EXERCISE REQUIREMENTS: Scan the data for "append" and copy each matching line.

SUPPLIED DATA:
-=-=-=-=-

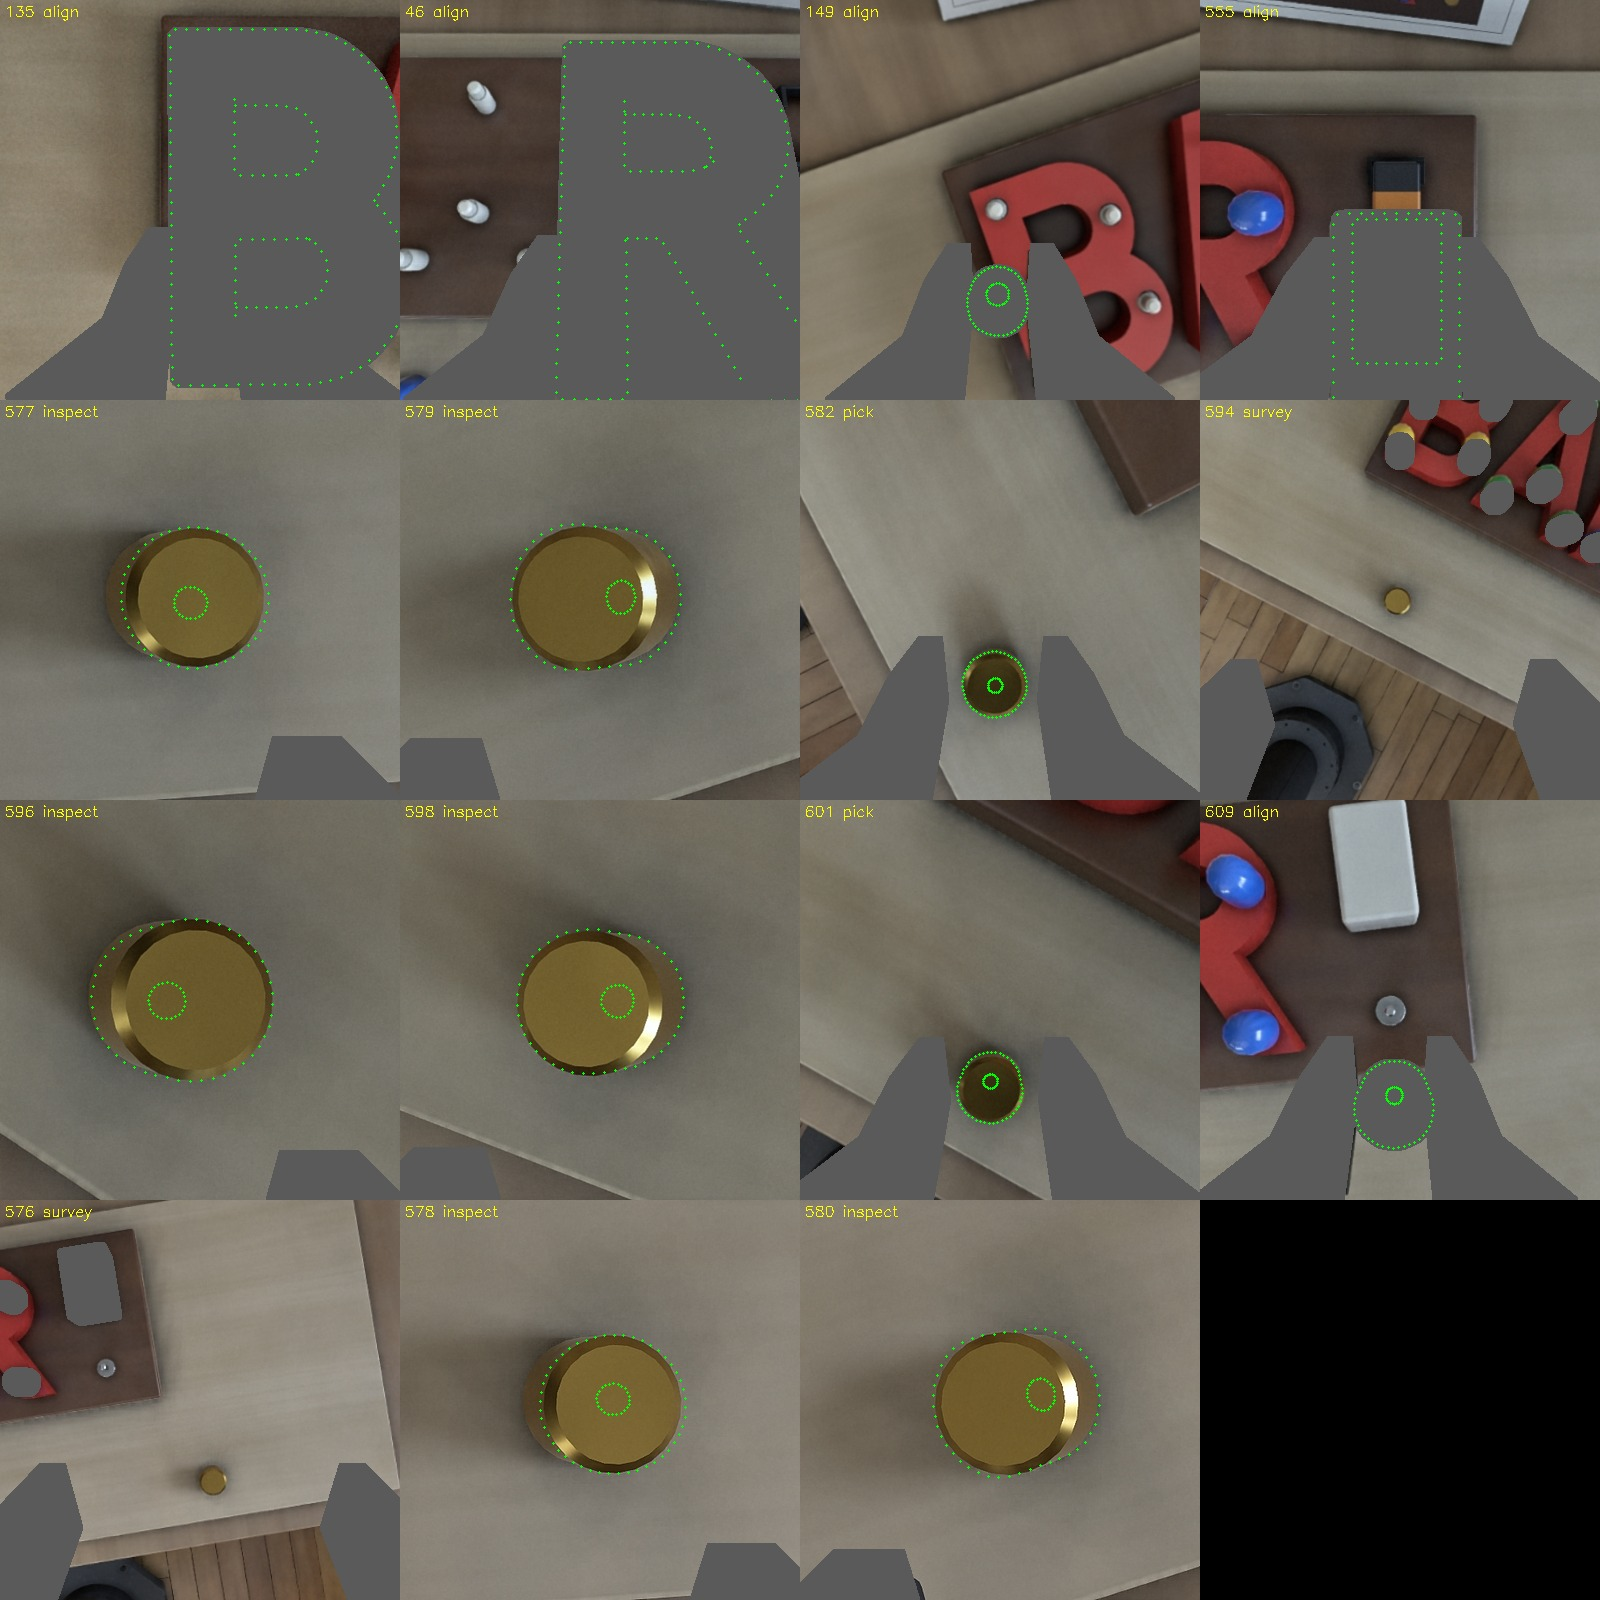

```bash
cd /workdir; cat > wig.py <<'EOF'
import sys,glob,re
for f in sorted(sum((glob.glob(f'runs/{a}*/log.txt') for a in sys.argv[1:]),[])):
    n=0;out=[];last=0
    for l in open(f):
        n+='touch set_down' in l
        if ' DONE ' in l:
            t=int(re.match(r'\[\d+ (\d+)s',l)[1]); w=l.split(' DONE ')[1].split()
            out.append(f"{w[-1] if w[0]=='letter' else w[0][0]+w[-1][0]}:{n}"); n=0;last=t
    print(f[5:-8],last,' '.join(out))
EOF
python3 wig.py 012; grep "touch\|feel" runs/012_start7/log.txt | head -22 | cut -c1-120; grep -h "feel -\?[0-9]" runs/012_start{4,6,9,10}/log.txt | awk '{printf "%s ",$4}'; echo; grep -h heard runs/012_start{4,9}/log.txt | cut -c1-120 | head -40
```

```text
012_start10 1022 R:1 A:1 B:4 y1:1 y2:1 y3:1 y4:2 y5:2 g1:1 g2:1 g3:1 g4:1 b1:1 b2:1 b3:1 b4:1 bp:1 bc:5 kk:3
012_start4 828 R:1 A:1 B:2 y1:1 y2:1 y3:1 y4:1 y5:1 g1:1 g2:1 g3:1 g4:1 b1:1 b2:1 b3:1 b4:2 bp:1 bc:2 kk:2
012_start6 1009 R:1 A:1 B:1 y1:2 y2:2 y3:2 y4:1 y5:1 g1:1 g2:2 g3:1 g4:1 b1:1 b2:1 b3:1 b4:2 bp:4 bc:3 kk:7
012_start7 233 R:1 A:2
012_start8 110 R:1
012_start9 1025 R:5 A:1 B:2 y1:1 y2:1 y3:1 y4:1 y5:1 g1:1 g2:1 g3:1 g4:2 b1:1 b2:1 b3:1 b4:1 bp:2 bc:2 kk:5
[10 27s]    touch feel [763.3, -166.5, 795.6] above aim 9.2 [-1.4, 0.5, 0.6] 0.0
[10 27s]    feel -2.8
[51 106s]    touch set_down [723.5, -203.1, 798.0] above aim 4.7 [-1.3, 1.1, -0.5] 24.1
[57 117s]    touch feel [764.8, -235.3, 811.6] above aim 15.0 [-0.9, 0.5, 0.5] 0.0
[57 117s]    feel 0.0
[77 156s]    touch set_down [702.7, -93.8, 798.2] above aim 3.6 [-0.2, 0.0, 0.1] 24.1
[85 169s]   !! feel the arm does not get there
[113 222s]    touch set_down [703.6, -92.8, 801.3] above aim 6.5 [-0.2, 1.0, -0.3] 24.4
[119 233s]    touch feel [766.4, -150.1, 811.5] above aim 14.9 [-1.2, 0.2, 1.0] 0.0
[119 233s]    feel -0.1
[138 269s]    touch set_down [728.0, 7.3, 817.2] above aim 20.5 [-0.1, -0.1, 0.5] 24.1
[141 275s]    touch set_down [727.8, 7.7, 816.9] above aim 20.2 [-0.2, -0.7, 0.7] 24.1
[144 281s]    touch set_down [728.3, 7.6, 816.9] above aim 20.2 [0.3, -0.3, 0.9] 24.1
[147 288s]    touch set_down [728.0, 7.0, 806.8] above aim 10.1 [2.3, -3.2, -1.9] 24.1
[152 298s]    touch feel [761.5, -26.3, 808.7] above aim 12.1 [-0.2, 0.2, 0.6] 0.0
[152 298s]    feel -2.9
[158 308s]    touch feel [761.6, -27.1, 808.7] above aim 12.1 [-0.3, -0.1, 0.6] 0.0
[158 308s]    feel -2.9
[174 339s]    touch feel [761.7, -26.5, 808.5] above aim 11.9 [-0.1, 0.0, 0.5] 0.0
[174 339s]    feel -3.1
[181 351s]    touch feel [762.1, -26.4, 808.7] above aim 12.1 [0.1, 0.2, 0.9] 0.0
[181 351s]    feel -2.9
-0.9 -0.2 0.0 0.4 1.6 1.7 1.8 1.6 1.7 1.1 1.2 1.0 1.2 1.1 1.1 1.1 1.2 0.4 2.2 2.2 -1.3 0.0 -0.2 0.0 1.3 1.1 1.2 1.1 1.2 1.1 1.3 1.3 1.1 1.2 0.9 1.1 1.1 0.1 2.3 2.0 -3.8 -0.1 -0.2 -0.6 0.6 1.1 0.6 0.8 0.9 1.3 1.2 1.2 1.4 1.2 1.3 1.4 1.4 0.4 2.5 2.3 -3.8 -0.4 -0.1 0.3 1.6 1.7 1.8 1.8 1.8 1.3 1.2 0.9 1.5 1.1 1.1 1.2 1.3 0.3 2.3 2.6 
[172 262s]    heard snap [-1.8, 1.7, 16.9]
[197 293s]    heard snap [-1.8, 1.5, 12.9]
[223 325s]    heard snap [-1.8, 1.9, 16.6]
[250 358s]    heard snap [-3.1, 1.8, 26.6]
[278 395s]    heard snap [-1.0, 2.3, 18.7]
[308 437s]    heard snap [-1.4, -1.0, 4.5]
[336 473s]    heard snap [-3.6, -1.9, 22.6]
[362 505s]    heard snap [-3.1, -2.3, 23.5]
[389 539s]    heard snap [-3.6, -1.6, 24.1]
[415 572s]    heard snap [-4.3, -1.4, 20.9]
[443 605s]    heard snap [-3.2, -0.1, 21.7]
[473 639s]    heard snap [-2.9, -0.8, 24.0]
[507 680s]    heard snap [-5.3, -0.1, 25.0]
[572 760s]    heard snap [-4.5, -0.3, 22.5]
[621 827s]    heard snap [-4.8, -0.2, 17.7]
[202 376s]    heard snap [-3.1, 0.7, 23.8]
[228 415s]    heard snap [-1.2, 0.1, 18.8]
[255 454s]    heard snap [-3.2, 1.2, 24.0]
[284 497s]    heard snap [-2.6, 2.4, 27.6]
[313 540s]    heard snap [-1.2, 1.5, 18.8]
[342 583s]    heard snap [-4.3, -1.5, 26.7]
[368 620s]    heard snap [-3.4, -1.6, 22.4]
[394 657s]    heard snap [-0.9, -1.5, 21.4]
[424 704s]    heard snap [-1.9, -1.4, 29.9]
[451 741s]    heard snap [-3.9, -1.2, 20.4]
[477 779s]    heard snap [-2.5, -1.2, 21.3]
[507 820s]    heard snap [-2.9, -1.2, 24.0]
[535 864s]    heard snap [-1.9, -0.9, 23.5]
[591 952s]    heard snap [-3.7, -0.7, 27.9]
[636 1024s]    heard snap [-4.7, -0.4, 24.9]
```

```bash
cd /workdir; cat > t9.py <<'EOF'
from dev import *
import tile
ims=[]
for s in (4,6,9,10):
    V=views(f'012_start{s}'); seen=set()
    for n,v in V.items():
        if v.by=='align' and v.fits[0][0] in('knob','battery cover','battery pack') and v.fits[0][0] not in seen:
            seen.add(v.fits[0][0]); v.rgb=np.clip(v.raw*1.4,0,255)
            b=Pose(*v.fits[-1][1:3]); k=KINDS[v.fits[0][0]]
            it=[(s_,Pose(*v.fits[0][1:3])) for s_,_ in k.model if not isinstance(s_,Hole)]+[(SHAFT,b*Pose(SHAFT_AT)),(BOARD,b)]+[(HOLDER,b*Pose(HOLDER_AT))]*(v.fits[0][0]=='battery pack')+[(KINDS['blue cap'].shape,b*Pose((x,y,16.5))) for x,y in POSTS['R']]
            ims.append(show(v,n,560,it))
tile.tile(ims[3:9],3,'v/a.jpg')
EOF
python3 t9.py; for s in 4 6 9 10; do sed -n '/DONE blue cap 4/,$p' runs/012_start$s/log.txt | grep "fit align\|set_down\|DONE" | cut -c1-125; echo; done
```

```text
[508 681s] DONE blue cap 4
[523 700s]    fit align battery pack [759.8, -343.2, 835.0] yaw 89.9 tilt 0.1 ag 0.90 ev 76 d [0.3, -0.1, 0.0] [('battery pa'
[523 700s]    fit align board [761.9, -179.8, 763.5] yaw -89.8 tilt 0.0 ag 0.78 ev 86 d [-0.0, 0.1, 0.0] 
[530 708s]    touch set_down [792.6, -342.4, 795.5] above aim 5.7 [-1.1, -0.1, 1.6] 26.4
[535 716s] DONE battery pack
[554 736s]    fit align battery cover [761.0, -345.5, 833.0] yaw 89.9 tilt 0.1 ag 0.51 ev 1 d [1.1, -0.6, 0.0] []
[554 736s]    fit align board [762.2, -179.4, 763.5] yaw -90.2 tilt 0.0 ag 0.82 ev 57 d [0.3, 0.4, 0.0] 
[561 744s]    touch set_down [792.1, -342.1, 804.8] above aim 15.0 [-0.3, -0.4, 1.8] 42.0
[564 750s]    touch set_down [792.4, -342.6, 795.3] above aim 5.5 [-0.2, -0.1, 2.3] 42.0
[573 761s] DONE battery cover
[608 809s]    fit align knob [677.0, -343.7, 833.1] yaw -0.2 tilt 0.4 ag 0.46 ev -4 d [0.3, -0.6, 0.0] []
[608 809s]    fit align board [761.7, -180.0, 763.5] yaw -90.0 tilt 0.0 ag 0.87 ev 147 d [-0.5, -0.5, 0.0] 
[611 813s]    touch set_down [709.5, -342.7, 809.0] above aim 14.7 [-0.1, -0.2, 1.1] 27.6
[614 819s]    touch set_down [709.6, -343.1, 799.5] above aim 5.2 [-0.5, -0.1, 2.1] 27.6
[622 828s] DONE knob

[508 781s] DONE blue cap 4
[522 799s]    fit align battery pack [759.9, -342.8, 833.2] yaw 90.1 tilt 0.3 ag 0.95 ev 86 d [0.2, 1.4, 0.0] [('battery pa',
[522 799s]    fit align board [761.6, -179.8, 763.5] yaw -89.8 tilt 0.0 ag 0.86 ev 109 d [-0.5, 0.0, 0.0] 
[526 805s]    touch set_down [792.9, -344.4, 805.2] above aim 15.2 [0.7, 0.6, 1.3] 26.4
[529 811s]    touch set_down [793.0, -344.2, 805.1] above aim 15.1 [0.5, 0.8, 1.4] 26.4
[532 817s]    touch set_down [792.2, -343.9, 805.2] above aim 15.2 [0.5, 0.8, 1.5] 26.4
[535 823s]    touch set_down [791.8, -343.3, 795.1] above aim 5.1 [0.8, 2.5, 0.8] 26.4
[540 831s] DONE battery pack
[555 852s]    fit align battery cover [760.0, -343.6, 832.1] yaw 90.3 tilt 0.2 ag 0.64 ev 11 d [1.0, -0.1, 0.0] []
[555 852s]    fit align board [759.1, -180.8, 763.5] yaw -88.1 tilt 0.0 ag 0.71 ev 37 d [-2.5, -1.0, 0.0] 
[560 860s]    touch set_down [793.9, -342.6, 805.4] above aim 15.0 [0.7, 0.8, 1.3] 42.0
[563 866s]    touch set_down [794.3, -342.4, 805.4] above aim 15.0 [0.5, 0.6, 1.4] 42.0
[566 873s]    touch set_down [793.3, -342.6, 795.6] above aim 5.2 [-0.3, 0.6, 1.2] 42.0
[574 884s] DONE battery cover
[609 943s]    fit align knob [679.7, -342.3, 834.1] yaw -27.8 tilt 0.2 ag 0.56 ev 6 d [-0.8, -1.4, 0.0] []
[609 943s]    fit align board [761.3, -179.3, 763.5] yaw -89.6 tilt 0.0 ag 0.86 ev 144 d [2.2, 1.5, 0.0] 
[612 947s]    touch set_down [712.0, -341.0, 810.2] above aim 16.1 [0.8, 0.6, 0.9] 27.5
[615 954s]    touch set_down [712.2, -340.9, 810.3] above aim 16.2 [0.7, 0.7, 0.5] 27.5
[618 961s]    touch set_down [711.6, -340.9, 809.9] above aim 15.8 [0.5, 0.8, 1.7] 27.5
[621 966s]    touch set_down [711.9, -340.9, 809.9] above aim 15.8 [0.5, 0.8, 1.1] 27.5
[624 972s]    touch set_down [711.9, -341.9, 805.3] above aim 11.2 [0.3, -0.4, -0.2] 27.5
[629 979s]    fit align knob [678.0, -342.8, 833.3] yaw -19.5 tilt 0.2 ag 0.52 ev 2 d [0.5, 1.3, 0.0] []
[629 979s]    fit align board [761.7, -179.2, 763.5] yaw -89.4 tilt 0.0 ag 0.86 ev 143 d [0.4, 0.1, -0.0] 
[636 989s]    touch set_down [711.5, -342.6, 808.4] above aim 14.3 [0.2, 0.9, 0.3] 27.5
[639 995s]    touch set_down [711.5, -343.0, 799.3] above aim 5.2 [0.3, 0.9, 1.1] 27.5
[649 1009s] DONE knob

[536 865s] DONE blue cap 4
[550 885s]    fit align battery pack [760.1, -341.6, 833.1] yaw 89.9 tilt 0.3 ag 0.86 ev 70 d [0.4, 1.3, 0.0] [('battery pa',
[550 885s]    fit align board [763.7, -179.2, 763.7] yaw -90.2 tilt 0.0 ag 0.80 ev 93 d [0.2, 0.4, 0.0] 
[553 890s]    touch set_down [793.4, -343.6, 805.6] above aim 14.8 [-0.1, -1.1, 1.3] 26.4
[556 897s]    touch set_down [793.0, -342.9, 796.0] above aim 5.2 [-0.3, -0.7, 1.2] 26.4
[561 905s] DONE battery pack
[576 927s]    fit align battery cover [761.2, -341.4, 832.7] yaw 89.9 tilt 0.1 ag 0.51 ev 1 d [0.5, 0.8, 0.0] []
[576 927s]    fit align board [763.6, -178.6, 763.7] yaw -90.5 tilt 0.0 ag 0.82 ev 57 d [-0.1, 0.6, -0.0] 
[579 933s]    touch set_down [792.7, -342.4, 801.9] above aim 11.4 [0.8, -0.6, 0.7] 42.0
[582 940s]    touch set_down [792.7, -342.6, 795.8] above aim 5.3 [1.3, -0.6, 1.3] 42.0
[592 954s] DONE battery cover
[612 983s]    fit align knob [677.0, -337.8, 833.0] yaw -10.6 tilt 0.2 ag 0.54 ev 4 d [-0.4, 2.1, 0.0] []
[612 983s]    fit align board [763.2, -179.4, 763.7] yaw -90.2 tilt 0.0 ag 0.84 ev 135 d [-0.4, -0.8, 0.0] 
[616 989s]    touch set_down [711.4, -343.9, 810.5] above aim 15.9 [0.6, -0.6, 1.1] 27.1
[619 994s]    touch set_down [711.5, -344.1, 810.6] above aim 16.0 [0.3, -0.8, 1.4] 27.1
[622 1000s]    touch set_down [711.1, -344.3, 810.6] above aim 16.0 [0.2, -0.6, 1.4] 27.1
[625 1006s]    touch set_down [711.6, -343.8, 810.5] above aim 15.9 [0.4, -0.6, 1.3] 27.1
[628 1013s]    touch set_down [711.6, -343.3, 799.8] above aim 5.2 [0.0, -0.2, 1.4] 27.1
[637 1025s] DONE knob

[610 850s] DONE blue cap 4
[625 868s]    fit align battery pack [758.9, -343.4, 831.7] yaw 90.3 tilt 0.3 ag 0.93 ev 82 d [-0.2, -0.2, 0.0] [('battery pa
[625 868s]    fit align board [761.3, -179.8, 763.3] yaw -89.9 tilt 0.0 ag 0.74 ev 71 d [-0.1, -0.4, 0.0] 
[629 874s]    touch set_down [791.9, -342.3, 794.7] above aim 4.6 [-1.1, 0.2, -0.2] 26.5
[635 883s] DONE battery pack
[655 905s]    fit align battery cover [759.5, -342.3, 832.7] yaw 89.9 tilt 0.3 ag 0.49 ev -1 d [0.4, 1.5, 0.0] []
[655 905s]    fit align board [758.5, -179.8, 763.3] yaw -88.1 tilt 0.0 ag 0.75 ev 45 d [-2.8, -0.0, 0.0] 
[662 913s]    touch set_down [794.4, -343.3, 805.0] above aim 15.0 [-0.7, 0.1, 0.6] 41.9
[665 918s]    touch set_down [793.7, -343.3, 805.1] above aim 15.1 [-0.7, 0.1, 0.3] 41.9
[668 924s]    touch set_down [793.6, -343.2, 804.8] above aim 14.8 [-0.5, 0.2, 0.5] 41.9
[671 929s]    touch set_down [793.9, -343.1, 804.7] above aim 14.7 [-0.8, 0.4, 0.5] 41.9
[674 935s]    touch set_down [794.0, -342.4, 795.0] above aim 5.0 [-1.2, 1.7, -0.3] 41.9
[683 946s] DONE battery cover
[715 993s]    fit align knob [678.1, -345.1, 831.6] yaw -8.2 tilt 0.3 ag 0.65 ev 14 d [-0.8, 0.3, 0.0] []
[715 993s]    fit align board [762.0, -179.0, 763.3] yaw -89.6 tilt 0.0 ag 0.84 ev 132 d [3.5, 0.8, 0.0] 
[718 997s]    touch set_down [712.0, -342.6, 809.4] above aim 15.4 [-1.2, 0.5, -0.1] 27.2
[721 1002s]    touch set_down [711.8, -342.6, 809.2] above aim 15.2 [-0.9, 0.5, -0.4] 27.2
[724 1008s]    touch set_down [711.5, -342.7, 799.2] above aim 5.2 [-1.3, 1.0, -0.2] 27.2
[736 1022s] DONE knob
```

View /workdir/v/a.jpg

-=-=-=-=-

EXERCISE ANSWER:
            out.append(f"{w[-1] if w[0]=='letter' else w[0][0]+w[-1][0]}:{n}"); n=0;last=t
            ims.append(show(v,n,560,it))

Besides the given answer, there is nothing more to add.